Low dose glucocorticoid treatment has been recommended for the treatment of relative adrenal insufficiency (RAI). RAI has been reported in several types of critical illnesses, and its main manifestation is hypotension refractory to fluid and catecholamine therapy, although other clinical and laboratory signs are also present. A suspected case of RAI in a polytraumatized cat has been reported in the literature (Durkan et al, 2007). The animal developed hypotension refractory to fluid therapy and dopamine CRI which resolved with dexamethasone administration of 0.08 mg/kg IV. An ACTH stimulation test was performed, which demonstrated an abnormal low response of glucocorticoid secretion after ACTH administration. After steroid treatment the animal rapidly improved and was discontinued from the dopamine CRI. This report, together with others, highlight that RAI may indeed be a complication of critical illness in small animals and that further studies are needed in this area of research.

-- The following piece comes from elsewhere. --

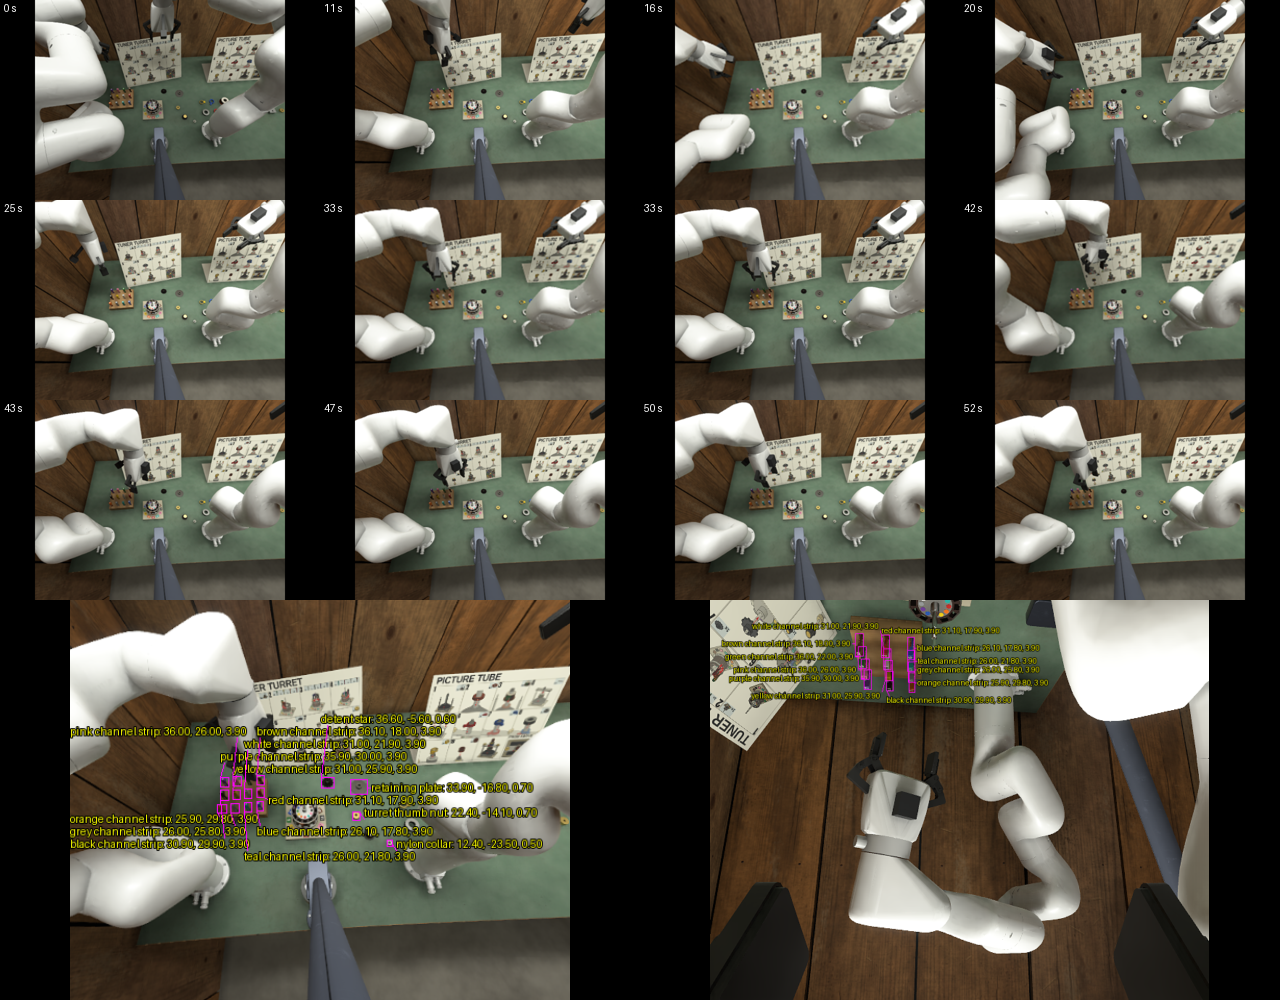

Finally, for patients in shock early nutritional support (if possible by enteral route) should be provided as soon as all haemodynamic, acid base and electrolyte abnormalities are corrected, as this can significantly improve the patient´s morbidity and mortality. Last but not least, cats will most certainly benefit from adequate doses of “tender love and care”.
Cardiogenic shock
Cardiogenic shock requires a different approach. In this type of shock the goal is to improve oxygenation and ventilation and to optimize or correct the abnormal cardiac function. This normally is achieved with oxygen supplementation and the administration of several types of drugs, including furosemide, angiotensin converting enzyme inhibitors, antyarrhythmic drugs, inotropes such as dobutamine or pimobendan and lusitropic agents including diltiazem or beta-blockers. Depending on the clinical presentation, pleural and/or pericardial drainage and assisted ventilation may be required. Prevention and treatment of thromboembolism should be managed with appropriate anticoagulant therapies with drugs such as clopidogrel, aspirin, heparin (classic and low-molecular weight heparin) and warfarin. A complete description of feline cardiac disease management goes beyond the scope of this review. Interested readers should therefore retrieve additional information on this subject in the literature available elsewhere.
CONCLUSIONS
In conclusion, in the feline patient shock presents unique features that distinguish it from the same condition in humans and in dogs. However, thanks to the continuous evolution of our understanding of this magnificent species we are now in a better position to identify its specificities and to provide a better and more specific treatment. Hopefully, with our help, cats will no longer have to waste a significant number of their lives in order to survive this devastating condition.